Figure 1-3 Helical CT scan principle.
(From Kalender WA, Seissler W, Klotz E, Vock P: Spiral volumetric CT with single-breath-hold technique, continuous transport, and continuous scanner rotation. Radiology 176:181–183, 1990).
ANATOMY
Airways
Trachea and Main Bronchi
The trachea is a midline structure that usually is 6 to 9 cm long. The wall contains horseshoe-shaped cartilage rings at regular intervals, but the posterior wall is membranous. The upper limits for coronal and sagittal diameters are 25 and 27 mm for men and 21 and 23 mm for women. The lower limit of normal in both dimensions is 13 mm in men and 10 mm in women. The trachea divides into two major bronchi at the carina. The carinal angle usually is about 60 degrees, but a wide range of 40 to 75 degrees can be seen in normal adults. The right main bronchus has a more vertical course than the left, and its length is considerably shorter. The air columns of the trachea, both major bronchi, and the intermediate bronchus are usually visible on well-exposed standard radiographs of the chest in the frontal projection (Figs. 1-7 and 1-8). The right lateral and posterior walls of the trachea are identifiable on posteroanterior and lateral chest radiographs as vertically oriented linear opacities, called the right paratracheal and posterior tracheal stripes. They are described in more detail in the “Mediastinum” section.
Lobar Bronchi and Bronchopulmonary Segments
Table 1-3 summarizes the bronchopulmonary segments of the right and left lung.

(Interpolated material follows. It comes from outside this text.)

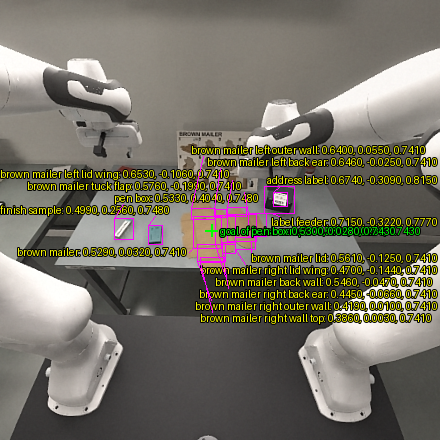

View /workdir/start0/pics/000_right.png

Table 1-3 Bronchopulmonary Segments
Right Lung Segments | Left Lung Segments |
---|---|
Upper Lobe | Upper Lobe |
1. Apical | 1 and 2. Apical posterior |
2. Anterior | 3. Anterior |
3. Posterior | 4. Superior lingula |
Middle Lobe | 5. Inferior lingula |
4. Lateral | Lower Lobe |
5. Medial | 6. Superior |
Lower Lobe | 7 and 8. Anteromedial basal |
6. Superior | 9. Lateral basal |
7. Medial basal | 10. Posterior basal |
8. Anterior basal | |
9. Lateral basal | |
10. Posterior basal |
Pulmonary Vessels
The main pulmonary artery originates in the mediastinum at the pulmonic valve and passes upward, backward, and to the left before bifurcating within the pericardium into the short left and long right pulmonary arteries (Figs. 1-11 and 1-12). The right pulmonary artery courses to the right behind the ascending aorta before dividing behind the superior vena cava and in front of the right main bronchus into a right upper branch (i.e., truncus anterior) and the descending or interlobar branch. The interlobar artery subsequently divides into segmental arteries to the right middle and right lower lobes. The higher left pulmonary artery passes over the left main bronchus. It may give off a separate branch to the left upper lobe or, more commonly, continues directly into a vertical left interlobar or descending pulmonary artery from which the segmental arteries to the left upper and lower lobes arise directly. The left descending or interlobar artery lies posterior to the lower lobe bronchus.
Pulmonary Hila
Computed Tomography
The pulmonary hila are probably best evaluated with CT. They can be visualized with or without the use of intravenous contrast medium. However, dense opacification of the pulmonary or the hilar vessels simplifies interpretation. The bronchial tree is best assessed at wide windows (i.e., 1500 to 2000 Hounsfield units [HU]). Visualization of hilar structures is also improved by thin (2-3 mm) sections. The anatomy of the hila is illustrated in Figure 1-14, and mediastinal anatomy is shown later (see Figs. 1-23 and 1-24).